Are we heading for Darmok?

20 Jul 2015

When I recently came across a news article 1 (a distinction the piece of writing hardly deserves) that began the description of the complex communication process between the New Horizons space probe and Earth with the heading “A 3-Billion-Mile Snapchat”, I had to ask myself: is this what journalism is now? And then I was reminded of Darmok.

Darmok 2 was a notable episode of the science fiction TV series Star Trek: The Next Generation. The Enterprise encounters an alien species–as they usually do on a weekly basis–whose utterances don’t quite translate well when run through the ship’s Universal Translator. The aliens, called the Tamarians, are heard to utter such seeming nonsense as “Darmok and Jalad at Tanagra”(now a famous phrase) and “Temba, his arms wide”. It is later discovered that the species verbalize concepts not by assigning words directly to them, but by using metaphors (or more accurately analogies 3) that represent the concept.

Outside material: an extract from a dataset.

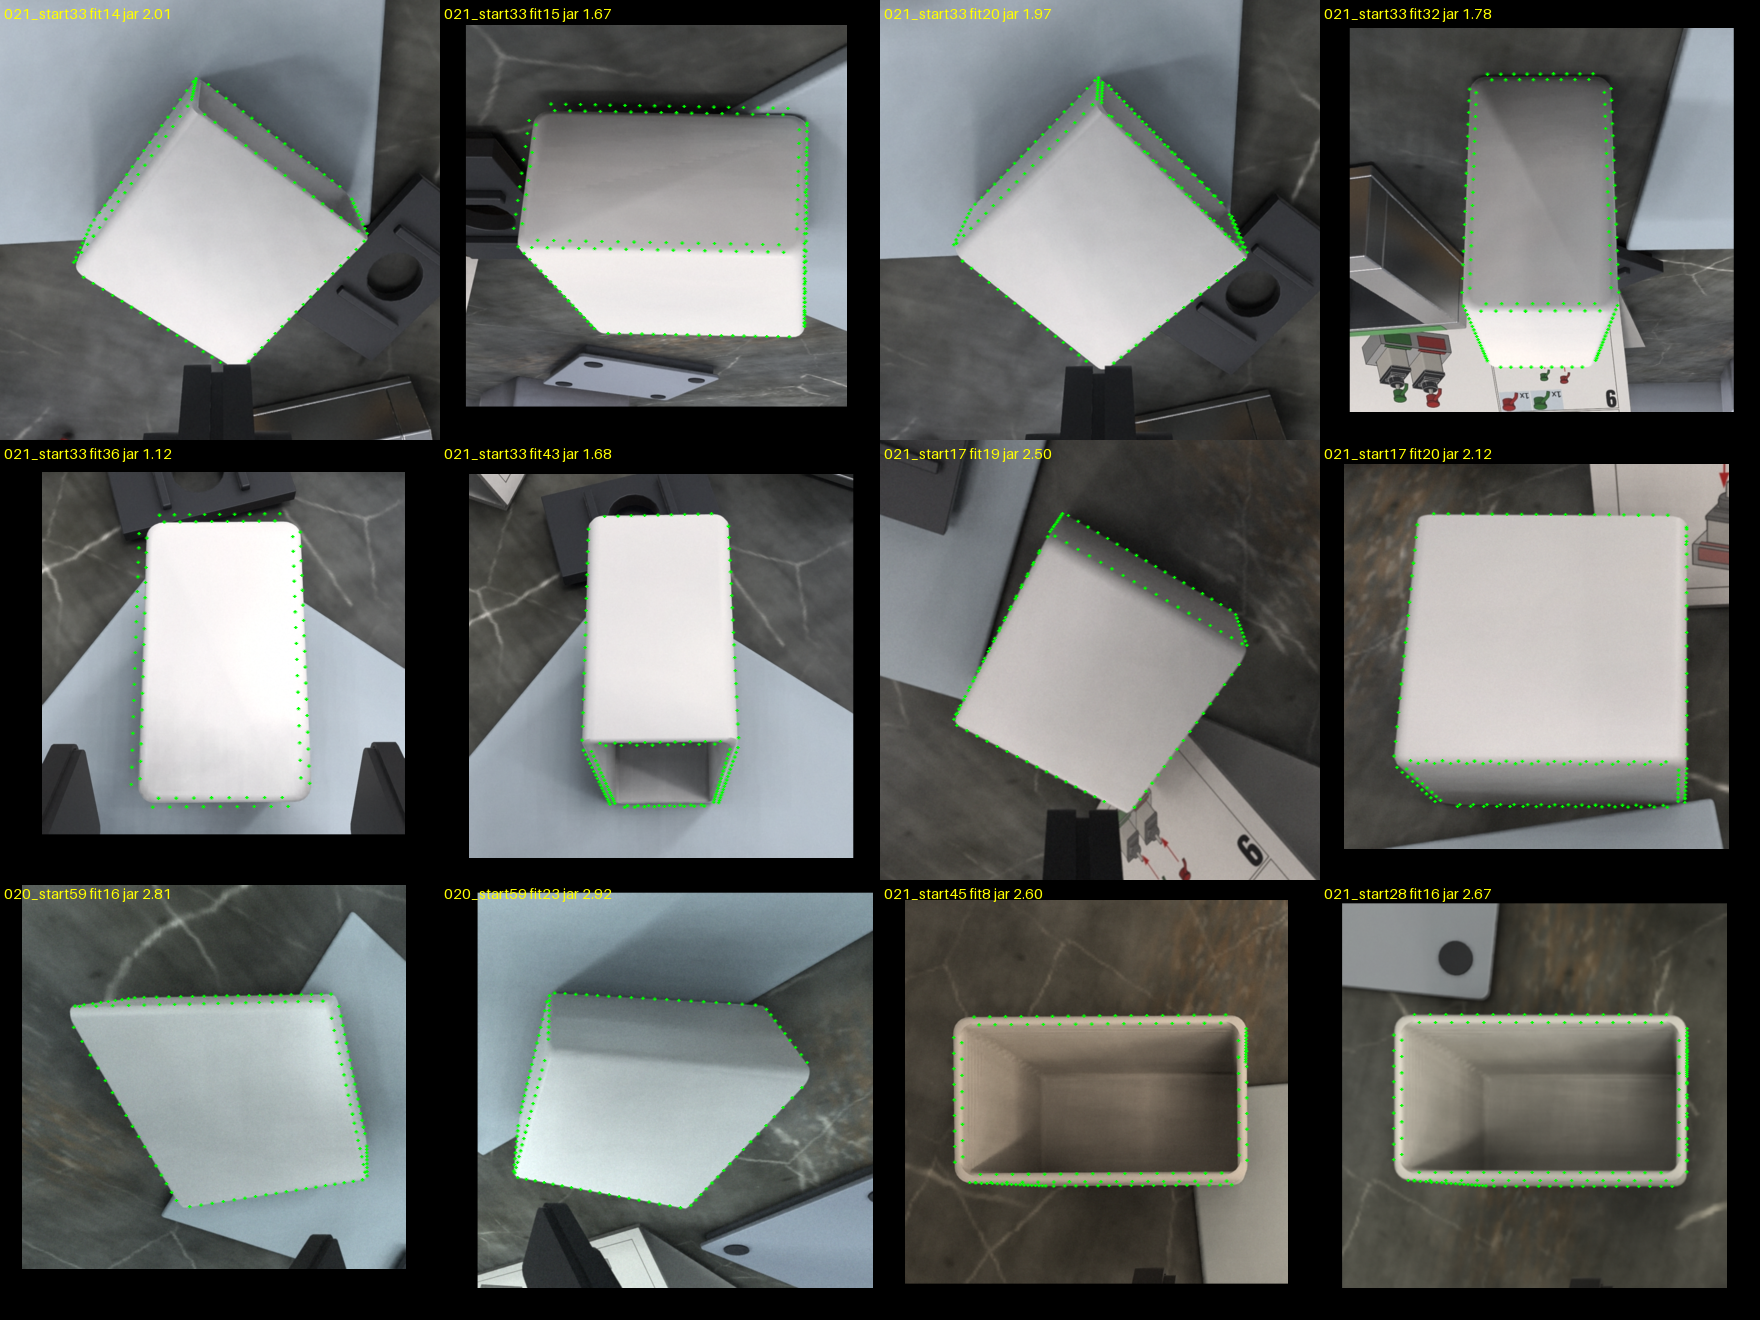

In other words, rather than using an abstract word to describe something, they use a noun that represent an actual instance of the concept. For example, “Darmok and Jalad at Tanagra” seems to translate to “friendship through shared hardship”, or more roughly, “camaraderie”, Darmok and Jalad being two warriors that defeat a beast on an island called Tanagra. It seemed the Tamarians, while not having a label for the concept “camaraderie”, were universally familiar with the story of Darmok and Jalad.

Or, perhaps the Tamarians did once have a language like our own, where abstraction was normal. Perhaps they went through a period (not unlike the period we are going through now) where the majority of their population’s attention span and mental capacity was diminished by progressive watering down of information that their communications networks were trying to get them to consume. Perhaps Darmok and Jalad were not warriors at all. Perhaps they were part of Tamarian pop culture, two characters in a motion picture.

Perhaps I exaggerate. But the number of times I have seen headlines like “Minority Report like interface”, “Terminator 2 like liquid metal”, “Iron Man like exoskeleton” in respectable online news outlets in recent times, gives me pause.